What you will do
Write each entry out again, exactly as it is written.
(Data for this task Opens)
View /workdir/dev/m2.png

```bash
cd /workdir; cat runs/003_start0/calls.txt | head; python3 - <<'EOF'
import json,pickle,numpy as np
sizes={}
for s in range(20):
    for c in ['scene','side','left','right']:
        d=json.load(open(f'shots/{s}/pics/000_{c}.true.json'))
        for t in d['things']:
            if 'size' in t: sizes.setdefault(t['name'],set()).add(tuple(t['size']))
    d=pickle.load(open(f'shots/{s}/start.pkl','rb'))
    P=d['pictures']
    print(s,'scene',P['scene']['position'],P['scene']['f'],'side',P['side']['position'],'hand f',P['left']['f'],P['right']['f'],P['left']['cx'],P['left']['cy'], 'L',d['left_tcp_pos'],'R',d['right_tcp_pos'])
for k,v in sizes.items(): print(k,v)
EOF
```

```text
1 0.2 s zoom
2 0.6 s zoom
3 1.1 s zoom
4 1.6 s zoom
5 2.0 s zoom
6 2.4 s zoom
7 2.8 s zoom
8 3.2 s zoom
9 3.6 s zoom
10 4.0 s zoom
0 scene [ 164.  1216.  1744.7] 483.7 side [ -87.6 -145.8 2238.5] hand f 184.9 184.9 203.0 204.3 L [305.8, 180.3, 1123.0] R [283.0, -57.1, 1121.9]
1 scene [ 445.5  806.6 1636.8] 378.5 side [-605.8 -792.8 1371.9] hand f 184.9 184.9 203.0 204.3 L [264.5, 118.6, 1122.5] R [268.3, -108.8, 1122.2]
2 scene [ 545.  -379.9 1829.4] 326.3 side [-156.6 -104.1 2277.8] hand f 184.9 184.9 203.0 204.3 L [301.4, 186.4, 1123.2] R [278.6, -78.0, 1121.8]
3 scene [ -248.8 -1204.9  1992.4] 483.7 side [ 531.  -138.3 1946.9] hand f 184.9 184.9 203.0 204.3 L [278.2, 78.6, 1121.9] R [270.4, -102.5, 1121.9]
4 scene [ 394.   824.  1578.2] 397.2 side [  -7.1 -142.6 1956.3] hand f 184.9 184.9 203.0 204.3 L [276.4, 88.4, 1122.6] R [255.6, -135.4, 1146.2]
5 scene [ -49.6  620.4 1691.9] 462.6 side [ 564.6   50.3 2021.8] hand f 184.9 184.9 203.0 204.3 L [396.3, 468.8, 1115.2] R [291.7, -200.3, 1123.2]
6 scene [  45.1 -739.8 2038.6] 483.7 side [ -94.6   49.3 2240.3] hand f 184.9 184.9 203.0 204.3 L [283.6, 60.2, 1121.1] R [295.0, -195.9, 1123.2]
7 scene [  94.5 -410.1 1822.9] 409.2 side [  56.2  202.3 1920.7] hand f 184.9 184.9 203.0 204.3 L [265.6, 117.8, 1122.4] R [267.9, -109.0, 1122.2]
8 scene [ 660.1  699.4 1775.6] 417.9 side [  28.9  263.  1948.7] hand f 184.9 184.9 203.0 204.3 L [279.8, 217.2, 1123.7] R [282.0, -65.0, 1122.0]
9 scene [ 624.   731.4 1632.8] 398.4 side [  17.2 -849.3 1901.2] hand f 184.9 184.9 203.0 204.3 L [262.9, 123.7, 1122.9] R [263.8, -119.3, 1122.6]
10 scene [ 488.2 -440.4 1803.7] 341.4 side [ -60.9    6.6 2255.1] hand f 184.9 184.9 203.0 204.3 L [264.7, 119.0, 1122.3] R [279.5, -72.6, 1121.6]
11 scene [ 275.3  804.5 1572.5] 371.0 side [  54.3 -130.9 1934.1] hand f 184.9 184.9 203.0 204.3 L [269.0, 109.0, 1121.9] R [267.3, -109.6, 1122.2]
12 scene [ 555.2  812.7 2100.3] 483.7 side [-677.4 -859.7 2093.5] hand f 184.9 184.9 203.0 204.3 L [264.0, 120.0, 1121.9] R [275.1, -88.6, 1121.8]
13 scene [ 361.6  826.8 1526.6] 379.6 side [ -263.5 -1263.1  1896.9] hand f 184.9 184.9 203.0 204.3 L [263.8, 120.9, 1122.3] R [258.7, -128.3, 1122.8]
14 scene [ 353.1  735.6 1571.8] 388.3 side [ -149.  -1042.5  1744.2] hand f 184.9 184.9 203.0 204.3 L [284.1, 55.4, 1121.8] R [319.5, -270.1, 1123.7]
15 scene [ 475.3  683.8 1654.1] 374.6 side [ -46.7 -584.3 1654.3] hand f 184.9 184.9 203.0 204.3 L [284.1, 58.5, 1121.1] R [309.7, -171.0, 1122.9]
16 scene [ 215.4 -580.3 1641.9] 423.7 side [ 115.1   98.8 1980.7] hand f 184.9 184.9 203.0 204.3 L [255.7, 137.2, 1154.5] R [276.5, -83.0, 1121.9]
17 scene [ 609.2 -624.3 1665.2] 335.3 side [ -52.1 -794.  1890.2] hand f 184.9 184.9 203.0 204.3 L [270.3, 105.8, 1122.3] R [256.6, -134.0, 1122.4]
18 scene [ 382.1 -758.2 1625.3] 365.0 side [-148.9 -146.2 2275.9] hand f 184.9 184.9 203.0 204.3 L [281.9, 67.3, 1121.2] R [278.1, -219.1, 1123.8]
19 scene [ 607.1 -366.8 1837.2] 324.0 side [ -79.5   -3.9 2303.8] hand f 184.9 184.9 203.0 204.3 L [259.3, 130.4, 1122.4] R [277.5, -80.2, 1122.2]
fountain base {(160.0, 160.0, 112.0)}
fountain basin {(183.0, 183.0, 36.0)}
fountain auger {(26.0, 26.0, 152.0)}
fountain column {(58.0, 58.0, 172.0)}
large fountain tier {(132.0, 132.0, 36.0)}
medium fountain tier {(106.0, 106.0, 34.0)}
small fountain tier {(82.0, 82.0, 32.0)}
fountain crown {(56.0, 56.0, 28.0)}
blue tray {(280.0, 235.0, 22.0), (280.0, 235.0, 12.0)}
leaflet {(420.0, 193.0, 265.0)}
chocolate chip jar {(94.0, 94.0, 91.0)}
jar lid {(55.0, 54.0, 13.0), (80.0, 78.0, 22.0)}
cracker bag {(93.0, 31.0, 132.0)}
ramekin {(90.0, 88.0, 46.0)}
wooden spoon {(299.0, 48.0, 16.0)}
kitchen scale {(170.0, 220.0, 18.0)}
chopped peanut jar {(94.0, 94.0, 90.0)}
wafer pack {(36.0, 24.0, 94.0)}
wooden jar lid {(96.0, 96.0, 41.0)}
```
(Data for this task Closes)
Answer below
View /workdir/dev/m2.png

```bash
cd /workdir; cat runs/003_start0/calls.txt | head; python3 - <<'EOF'
import json,pickle,numpy as np
sizes={}
for s in range(20):
    for c in ['scene','side','left','right']:
        d=json.load(open(f'shots/{s}/pics/000_{c}.true.json'))
        for t in d['things']:
            if 'size' in t: sizes.setdefault(t['name'],set()).add(tuple(t['size']))
    d=pickle.load(open(f'shots/{s}/start.pkl','rb'))
    P=d['pictures']
    print(s,'scene',P['scene']['position'],P['scene']['f'],'side',P['side']['position'],'hand f',P['left']['f'],P['right']['f'],P['left']['cx'],P['left']['cy'], 'L',d['left_tcp_pos'],'R',d['right_tcp_pos'])
for k,v in sizes.items(): print(k,v)
EOF
```

```text
1 0.2 s zoom
2 0.6 s zoom
3 1.1 s zoom
4 1.6 s zoom
5 2.0 s zoom
6 2.4 s zoom
7 2.8 s zoom
8 3.2 s zoom
9 3.6 s zoom
10 4.0 s zoom
0 scene [ 164.  1216.  1744.7] 483.7 side [ -87.6 -145.8 2238.5] hand f 184.9 184.9 203.0 204.3 L [305.8, 180.3, 1123.0] R [283.0, -57.1, 1121.9]
1 scene [ 445.5  806.6 1636.8] 378.5 side [-605.8 -792.8 1371.9] hand f 184.9 184.9 203.0 204.3 L [264.5, 118.6, 1122.5] R [268.3, -108.8, 1122.2]
2 scene [ 545.  -379.9 1829.4] 326.3 side [-156.6 -104.1 2277.8] hand f 184.9 184.9 203.0 204.3 L [301.4, 186.4, 1123.2] R [278.6, -78.0, 1121.8]
3 scene [ -248.8 -1204.9  1992.4] 483.7 side [ 531.  -138.3 1946.9] hand f 184.9 184.9 203.0 204.3 L [278.2, 78.6, 1121.9] R [270.4, -102.5, 1121.9]
4 scene [ 394.   824.  1578.2] 397.2 side [  -7.1 -142.6 1956.3] hand f 184.9 184.9 203.0 204.3 L [276.4, 88.4, 1122.6] R [255.6, -135.4, 1146.2]
5 scene [ -49.6  620.4 1691.9] 462.6 side [ 564.6   50.3 2021.8] hand f 184.9 184.9 203.0 204.3 L [396.3, 468.8, 1115.2] R [291.7, -200.3, 1123.2]
6 scene [  45.1 -739.8 2038.6] 483.7 side [ -94.6   49.3 2240.3] hand f 184.9 184.9 203.0 204.3 L [283.6, 60.2, 1121.1] R [295.0, -195.9, 1123.2]
7 scene [  94.5 -410.1 1822.9] 409.2 side [  56.2  202.3 1920.7] hand f 184.9 184.9 203.0 204.3 L [265.6, 117.8, 1122.4] R [267.9, -109.0, 1122.2]
8 scene [ 660.1  699.4 1775.6] 417.9 side [  28.9  263.  1948.7] hand f 184.9 184.9 203.0 204.3 L [279.8, 217.2, 1123.7] R [282.0, -65.0, 1122.0]
9 scene [ 624.   731.4 1632.8] 398.4 side [  17.2 -849.3 1901.2] hand f 184.9 184.9 203.0 204.3 L [262.9, 123.7, 1122.9] R [263.8, -119.3, 1122.6]
10 scene [ 488.2 -440.4 1803.7] 341.4 side [ -60.9    6.6 2255.1] hand f 184.9 184.9 203.0 204.3 L [264.7, 119.0, 1122.3] R [279.5, -72.6, 1121.6]
11 scene [ 275.3  804.5 1572.5] 371.0 side [  54.3 -130.9 1934.1] hand f 184.9 184.9 203.0 204.3 L [269.0, 109.0, 1121.9] R [267.3, -109.6, 1122.2]
12 scene [ 555.2  812.7 2100.3] 483.7 side [-677.4 -859.7 2093.5] hand f 184.9 184.9 203.0 204.3 L [264.0, 120.0, 1121.9] R [275.1, -88.6, 1121.8]
13 scene [ 361.6  826.8 1526.6] 379.6 side [ -263.5 -1263.1  1896.9] hand f 184.9 184.9 203.0 204.3 L [263.8, 120.9, 1122.3] R [258.7, -128.3, 1122.8]
14 scene [ 353.1  735.6 1571.8] 388.3 side [ -149.  -1042.5  1744.2] hand f 184.9 184.9 203.0 204.3 L [284.1, 55.4, 1121.8] R [319.5, -270.1, 1123.7]
15 scene [ 475.3  683.8 1654.1] 374.6 side [ -46.7 -584.3 1654.3] hand f 184.9 184.9 203.0 204.3 L [284.1, 58.5, 1121.1] R [309.7, -171.0, 1122.9]
16 scene [ 215.4 -580.3 1641.9] 423.7 side [ 115.1   98.8 1980.7] hand f 184.9 184.9 203.0 204.3 L [255.7, 137.2, 1154.5] R [276.5, -83.0, 1121.9]
17 scene [ 609.2 -624.3 1665.2] 335.3 side [ -52.1 -794.  1890.2] hand f 184.9 184.9 203.0 204.3 L [270.3, 105.8, 1122.3] R [256.6, -134.0, 1122.4]
18 scene [ 382.1 -758.2 1625.3] 365.0 side [-148.9 -146.2 2275.9] hand f 184.9 184.9 203.0 204.3 L [281.9, 67.3, 1121.2] R [278.1, -219.1, 1123.8]
19 scene [ 607.1 -366.8 1837.2] 324.0 side [ -79.5   -3.9 2303.8] hand f 184.9 184.9 203.0 204.3 L [259.3, 130.4, 1122.4] R [277.5, -80.2, 1122.2]
fountain base {(160.0, 160.0, 112.0)}
fountain basin {(183.0, 183.0, 36.0)}
fountain auger {(26.0, 26.0, 152.0)}
fountain column {(58.0, 58.0, 172.0)}
large fountain tier {(132.0, 132.0, 36.0)}
medium fountain tier {(106.0, 106.0, 34.0)}
small fountain tier {(82.0, 82.0, 32.0)}
fountain crown {(56.0, 56.0, 28.0)}
blue tray {(280.0, 235.0, 22.0), (280.0, 235.0, 12.0)}
leaflet {(420.0, 193.0, 265.0)}
chocolate chip jar {(94.0, 94.0, 91.0)}
jar lid {(55.0, 54.0, 13.0), (80.0, 78.0, 22.0)}
cracker bag {(93.0, 31.0, 132.0)}
ramekin {(90.0, 88.0, 46.0)}
wooden spoon {(299.0, 48.0, 16.0)}
kitchen scale {(170.0, 220.0, 18.0)}
chopped peanut jar {(94.0, 94.0, 90.0)}
wafer pack {(36.0, 24.0, 94.0)}
wooden jar lid {(96.0, 96.0, 41.0)}
```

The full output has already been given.